Ini adalah lanjutan kisah semi-backpack
kami (saya, saudara kembar dan adik laki2 saya) di Singapore. Semi-backpacker adalah istilah buatan saya,
untuk orang2 yang traveling tanpa travel agent, alias mandiri. Tapi
berbeda dengan backpacker-sejati, yang
selalu mencari penginapan-makan-transportasi murah, kemana-mana kami naik taxi,
bukan MRT atau bus, yang notabene lebih murah. Tapi untungnya, kami tidak
mengeluarkan uang sepeserpun untuk penginapan, gretoongan, karna nginep di
tempat teman.. hehehe…
Seperti kisah-kisah sebelumnya, this is a
very-very late story. Double “very” bo’,
alias telaat bangeet..!!! bagaimana tidak, baru nemu mood buat cerita, setelah setengah tahun lewat, after the day..

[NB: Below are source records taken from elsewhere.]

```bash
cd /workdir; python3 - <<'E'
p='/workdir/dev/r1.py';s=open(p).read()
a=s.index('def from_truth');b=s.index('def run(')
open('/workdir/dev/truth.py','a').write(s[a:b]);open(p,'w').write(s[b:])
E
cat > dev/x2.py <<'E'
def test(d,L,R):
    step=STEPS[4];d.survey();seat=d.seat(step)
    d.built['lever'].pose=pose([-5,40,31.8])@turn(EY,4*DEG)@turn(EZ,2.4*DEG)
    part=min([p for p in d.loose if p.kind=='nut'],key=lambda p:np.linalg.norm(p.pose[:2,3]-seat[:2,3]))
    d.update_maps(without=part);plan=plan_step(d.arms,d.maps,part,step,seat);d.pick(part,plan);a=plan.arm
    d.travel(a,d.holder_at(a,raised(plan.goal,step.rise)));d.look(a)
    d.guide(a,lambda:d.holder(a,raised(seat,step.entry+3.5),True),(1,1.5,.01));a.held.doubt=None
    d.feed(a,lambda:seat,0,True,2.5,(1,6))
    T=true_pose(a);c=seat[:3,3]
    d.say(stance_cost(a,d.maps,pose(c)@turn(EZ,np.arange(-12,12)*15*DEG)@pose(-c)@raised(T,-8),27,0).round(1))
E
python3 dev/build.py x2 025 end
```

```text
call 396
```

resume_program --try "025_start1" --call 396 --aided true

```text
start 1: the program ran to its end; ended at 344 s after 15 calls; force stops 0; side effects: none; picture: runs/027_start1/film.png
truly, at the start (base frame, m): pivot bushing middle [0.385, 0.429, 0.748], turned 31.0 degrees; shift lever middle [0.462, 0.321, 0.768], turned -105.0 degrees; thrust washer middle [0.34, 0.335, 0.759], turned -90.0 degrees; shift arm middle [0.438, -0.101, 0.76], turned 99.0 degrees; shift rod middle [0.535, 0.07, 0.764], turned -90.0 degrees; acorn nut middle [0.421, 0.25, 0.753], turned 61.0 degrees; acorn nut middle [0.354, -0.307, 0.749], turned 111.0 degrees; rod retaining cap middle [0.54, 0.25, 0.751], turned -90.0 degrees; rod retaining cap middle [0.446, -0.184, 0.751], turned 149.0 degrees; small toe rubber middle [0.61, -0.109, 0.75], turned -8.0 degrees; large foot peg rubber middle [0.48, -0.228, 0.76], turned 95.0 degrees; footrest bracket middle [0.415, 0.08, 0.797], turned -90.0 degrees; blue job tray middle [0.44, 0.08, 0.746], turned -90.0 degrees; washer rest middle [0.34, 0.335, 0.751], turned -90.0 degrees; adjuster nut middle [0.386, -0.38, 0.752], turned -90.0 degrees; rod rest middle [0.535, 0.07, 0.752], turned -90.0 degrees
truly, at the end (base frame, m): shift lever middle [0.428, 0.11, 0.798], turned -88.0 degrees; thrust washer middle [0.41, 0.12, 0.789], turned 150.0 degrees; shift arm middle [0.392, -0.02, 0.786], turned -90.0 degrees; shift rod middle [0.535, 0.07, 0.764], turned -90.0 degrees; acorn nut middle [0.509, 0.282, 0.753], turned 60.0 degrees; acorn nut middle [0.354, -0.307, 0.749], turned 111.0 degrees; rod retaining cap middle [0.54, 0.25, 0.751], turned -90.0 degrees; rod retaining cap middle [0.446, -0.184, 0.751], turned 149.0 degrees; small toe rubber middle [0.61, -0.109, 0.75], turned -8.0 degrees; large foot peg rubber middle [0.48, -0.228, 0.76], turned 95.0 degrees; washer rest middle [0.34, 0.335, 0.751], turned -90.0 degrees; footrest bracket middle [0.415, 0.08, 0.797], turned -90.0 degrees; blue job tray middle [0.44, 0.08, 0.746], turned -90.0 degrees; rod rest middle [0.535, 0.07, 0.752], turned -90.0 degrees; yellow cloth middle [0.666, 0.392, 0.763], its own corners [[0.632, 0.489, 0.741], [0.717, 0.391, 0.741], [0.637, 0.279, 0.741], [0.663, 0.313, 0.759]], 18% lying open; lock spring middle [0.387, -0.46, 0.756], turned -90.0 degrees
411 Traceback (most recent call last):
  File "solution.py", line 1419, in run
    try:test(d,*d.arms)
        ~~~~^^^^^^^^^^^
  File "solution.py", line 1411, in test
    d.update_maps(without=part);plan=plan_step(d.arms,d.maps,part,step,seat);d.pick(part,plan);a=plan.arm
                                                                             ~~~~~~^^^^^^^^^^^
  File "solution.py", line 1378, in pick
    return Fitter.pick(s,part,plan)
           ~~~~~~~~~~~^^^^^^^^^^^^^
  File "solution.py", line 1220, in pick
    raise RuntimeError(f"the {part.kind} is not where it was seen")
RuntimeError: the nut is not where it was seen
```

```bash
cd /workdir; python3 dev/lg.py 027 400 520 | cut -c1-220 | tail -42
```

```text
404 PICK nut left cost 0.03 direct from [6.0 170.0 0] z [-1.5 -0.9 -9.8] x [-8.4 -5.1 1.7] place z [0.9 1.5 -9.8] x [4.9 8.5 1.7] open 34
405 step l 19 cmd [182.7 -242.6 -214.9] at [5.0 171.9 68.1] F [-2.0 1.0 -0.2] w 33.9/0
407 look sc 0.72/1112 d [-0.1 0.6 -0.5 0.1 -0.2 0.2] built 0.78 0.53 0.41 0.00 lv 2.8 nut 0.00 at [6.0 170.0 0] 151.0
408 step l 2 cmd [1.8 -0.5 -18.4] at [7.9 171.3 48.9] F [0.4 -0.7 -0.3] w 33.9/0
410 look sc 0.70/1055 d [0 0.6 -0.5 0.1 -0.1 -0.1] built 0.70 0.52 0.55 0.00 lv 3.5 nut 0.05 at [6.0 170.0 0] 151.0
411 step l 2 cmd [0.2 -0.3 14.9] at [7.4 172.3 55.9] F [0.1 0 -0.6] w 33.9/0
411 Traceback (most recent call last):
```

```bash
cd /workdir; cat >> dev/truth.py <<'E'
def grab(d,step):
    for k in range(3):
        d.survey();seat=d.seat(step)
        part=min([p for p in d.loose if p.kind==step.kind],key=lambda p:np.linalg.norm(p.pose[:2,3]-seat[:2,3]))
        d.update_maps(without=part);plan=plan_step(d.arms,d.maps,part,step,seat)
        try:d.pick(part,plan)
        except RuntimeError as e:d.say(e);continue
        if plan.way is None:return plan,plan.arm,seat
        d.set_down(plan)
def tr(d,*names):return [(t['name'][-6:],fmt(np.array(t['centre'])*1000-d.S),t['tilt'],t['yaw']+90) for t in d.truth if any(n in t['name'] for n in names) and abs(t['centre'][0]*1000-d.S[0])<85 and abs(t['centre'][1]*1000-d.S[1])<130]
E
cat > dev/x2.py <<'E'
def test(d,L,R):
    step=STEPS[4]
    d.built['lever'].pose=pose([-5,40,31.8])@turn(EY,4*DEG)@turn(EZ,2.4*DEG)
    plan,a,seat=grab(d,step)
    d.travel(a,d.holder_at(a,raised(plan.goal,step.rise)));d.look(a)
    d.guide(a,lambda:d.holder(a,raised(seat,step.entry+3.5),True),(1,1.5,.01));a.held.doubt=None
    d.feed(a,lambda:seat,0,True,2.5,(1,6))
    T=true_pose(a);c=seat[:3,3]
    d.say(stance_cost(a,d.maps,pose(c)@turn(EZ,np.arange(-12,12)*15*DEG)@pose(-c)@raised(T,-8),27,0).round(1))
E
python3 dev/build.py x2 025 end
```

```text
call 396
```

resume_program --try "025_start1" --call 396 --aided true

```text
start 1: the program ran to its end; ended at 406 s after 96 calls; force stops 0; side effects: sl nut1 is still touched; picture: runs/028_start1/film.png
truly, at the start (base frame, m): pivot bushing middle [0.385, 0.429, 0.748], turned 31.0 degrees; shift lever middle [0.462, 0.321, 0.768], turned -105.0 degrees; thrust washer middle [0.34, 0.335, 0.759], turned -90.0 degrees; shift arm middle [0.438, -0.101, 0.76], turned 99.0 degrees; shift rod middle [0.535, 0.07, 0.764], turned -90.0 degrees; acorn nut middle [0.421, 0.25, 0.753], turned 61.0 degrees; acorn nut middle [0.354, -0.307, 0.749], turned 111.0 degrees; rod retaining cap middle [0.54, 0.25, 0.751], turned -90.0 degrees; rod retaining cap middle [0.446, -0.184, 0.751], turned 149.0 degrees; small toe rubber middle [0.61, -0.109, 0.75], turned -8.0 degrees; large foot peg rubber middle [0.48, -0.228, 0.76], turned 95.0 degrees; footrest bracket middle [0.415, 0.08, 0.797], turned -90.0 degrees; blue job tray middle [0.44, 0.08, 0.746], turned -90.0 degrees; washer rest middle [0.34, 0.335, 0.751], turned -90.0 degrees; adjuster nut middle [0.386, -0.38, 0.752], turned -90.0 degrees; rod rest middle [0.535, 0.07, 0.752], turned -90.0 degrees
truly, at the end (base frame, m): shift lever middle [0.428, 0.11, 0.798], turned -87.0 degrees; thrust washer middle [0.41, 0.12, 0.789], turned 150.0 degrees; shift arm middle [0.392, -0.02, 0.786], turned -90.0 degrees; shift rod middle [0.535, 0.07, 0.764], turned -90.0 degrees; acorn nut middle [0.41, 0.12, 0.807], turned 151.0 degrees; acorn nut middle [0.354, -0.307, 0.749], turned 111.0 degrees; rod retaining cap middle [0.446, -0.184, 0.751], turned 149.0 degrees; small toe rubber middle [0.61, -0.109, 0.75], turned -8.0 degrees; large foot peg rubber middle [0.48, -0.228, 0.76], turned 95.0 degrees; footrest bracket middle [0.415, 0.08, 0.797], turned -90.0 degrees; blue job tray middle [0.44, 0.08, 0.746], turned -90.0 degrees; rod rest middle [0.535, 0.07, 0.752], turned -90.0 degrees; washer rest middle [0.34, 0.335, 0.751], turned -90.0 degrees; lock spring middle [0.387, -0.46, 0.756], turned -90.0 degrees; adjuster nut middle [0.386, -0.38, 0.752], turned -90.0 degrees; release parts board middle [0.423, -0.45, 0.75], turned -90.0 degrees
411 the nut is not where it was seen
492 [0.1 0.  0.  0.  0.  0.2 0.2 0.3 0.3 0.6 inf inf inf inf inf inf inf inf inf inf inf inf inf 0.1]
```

Mood nya pun baru dapet, pas mata yang tidak kunjung bisa di ajak kompromi, alias
ngalong sampai subuh, ga tau mau ngapain, dan teringat kalo cerita hari ke-tiga tidak kunjung
terpublikasi (asli nya sih masih bingung, yang mau diceritakan apaa yaaa..)
Hari ke tiga, bisa dibilang, nyantai day, hanya ingin benar-benar memanfaatkan dan menikmati
liburan terakhir, sebelum kembali ke kepenatan rutinitas yang telah menunggu.
Atau, it was a sad day, karna sebenarnya
dalam hati masih ingin lebih lama tinggal, dan masih banyak tempat yang masih
ingin dieksplorasi, tapi apa daya, tiket ditangan mengharuskan kami segera terbang,
dan pulang…
Now, let me present you the story..
Karna hari ini adalah hari terakhir, maka yang
harus dilakukan adalah, menjejalkan semua barang2 agar masuk dalam koper, yang tentu saja ditemukan
banyak kesulitan, karna jumlah muatan
sudah bertambah. Pukul dua siang waktu Singapore kami sudah harus terbang ke
Indonesia, which means, paling telat pukul
satu sudah harus ada di bandara,
yang berarti waktu kami tinggal setengah hari lagi… L
Setelah diskusi (agak )panjang, waktu
setengah hari ini akan kami habiskan dengan sarapan, dan Orchard, just wanna
window shopping. Pengen tau, orchard yang terkenal itu, seperti apa siihh..
Sekilas tentang Orchard, ini adalah nama
jalan, yang sepanjang jalan adalah tempat toko-toko barang branded berjejer..
tidak begitu menarik buatku, karna (sebenernya) sudah jelas tidak mampu beli..
(somebody, someone out there, wanna be my donator..??)) Ada sih kisah lucu di
sini, tapi biarlah itu jadi konsumsi pribadi, bukan untuk publik..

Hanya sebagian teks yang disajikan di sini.